The function returns three variables: the spectrograms (`shape = [n_traces, n_frequencies, n_times]`), the frequncies in Hz, and the times in absolute `matplotlib.dates format`.
```
import arrayprocessing as ap

stream = ap.read('/path/to/traces/*.sac')
# some preprocessing

spectrogram, frequencies, times = stream.stft(segment_duration_sec=16, bandwidth=[3, 10])
```

### Show speectrograms

You can show the spectrograms with the `spectrogram` method. Doc will come soon.

![](https://github.com/leonard-seydoux/arrayprocessing/blob/master/arrayprocessing_mindmap_data.png)

## Show speectrograms

You can show the spectrograms with the `spectrogram` method. Doc will come soon.

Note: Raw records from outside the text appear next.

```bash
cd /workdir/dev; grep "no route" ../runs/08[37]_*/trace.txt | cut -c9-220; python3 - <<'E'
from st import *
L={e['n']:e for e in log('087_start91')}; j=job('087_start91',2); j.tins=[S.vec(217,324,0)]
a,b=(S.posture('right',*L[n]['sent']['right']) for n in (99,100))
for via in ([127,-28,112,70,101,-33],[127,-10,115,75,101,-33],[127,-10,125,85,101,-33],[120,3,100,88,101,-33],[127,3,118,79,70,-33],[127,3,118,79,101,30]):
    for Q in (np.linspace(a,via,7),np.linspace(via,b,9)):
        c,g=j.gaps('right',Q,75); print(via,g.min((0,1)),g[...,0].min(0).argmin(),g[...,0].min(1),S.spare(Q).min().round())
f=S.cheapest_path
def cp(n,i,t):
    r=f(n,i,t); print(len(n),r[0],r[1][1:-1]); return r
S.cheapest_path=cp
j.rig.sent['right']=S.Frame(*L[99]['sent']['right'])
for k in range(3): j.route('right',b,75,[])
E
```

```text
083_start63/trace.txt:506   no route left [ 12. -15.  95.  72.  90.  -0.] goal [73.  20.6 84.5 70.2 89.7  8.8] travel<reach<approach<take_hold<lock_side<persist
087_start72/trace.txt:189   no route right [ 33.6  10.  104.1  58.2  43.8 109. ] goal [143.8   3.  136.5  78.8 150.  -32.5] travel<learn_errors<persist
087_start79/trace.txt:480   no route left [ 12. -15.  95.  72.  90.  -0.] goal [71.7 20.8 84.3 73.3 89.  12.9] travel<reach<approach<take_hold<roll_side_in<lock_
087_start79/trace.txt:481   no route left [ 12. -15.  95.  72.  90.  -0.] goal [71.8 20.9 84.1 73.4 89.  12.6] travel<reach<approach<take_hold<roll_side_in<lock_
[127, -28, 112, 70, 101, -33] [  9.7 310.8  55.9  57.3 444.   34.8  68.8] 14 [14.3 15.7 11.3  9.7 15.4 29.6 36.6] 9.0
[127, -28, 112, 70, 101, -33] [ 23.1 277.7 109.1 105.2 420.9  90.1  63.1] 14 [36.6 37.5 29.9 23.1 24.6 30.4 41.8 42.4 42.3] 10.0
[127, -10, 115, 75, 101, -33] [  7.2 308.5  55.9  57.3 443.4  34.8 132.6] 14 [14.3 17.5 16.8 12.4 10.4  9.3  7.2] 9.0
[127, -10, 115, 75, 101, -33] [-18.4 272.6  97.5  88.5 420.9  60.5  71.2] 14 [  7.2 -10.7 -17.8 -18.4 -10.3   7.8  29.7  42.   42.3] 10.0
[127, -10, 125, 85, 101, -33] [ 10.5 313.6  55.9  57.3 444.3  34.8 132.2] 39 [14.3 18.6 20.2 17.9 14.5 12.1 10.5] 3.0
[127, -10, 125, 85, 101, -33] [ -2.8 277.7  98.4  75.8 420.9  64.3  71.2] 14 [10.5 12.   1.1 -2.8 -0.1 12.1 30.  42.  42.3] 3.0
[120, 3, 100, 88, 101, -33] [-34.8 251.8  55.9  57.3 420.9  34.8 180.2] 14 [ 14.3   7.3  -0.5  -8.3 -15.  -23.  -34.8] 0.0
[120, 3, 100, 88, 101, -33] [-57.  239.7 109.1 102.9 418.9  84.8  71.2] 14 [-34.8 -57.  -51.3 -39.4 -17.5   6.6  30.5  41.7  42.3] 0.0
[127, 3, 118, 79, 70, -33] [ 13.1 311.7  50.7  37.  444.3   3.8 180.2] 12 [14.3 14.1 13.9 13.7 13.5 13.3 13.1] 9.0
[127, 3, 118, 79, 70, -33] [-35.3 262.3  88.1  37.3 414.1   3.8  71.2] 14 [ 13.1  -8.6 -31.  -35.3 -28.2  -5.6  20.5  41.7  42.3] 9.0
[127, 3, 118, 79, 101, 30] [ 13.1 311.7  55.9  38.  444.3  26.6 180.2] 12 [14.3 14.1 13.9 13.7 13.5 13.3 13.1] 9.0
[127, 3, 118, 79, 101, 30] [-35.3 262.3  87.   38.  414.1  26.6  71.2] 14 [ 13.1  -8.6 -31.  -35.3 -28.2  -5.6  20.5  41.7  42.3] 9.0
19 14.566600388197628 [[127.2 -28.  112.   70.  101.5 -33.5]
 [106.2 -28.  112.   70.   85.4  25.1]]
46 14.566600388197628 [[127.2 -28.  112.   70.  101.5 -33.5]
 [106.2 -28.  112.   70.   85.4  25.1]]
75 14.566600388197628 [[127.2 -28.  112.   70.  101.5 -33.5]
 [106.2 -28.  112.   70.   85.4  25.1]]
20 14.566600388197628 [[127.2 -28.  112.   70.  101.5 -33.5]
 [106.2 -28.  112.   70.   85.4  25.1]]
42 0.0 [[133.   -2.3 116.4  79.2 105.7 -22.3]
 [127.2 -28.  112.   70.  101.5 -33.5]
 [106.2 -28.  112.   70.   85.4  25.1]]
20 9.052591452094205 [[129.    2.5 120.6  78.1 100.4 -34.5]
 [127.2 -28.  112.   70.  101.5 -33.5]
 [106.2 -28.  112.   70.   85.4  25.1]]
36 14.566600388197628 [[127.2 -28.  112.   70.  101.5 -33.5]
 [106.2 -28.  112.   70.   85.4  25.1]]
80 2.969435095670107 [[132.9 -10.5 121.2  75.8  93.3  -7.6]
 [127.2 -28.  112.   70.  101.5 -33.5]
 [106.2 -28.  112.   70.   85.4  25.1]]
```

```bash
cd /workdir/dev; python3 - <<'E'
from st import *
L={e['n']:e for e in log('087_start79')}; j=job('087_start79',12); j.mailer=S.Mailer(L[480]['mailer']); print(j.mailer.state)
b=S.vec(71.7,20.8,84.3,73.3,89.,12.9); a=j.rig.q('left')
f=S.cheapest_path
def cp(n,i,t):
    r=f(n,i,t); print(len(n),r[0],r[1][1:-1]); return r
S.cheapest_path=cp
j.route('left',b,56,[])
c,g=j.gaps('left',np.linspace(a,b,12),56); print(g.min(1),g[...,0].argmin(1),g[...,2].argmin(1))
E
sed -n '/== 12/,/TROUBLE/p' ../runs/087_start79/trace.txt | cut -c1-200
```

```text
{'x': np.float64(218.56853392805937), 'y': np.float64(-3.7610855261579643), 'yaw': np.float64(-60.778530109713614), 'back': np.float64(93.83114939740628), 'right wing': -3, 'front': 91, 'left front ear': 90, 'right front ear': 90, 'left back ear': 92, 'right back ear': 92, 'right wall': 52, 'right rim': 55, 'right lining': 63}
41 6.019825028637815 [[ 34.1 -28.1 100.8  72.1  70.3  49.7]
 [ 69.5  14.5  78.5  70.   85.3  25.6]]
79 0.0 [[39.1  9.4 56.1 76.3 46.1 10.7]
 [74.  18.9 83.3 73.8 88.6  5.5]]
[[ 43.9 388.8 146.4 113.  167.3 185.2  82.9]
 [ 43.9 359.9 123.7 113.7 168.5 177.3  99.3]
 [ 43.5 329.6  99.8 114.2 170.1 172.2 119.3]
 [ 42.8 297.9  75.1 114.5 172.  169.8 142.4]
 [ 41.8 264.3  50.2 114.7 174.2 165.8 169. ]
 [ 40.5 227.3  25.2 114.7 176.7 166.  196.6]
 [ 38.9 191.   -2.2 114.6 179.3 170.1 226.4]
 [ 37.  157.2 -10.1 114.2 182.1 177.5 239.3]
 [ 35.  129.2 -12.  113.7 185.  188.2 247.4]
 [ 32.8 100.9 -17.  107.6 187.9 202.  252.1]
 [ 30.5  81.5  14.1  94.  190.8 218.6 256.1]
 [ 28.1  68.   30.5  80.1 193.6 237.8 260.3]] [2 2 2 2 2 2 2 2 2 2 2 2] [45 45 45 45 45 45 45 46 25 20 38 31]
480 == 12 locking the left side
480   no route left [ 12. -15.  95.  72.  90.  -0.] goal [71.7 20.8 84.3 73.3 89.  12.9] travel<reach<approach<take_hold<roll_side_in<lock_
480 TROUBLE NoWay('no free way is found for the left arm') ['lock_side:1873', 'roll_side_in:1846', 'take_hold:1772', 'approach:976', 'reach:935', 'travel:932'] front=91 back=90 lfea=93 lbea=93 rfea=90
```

![](https://github.com/leonard-seydoux/arrayprocessing/blob/master/arrayprocessing_mindmap_covariance.png)

## correlation.py

![](https://github.com/leonard-seydoux/arrayprocessing/blob/master/arrayprocessing_mindmap_correlation.png)

## antenna.py

## synthetic.py

# To-do list

- Create a `calculate_coherence()` method with a kwarg `shanon_index` or `spectral_width`
- Enrich the `get_eigenvectors()` method with datetime selection and frequency range selection
- Create `self.z` set to 0 when antenna is 2D, otherwise set to th values available in txt or csv file.
- Add a warning message in synthetic.spherical if none of the `xyz` or `llz` kwargs is set. Clarify `spheri al` function.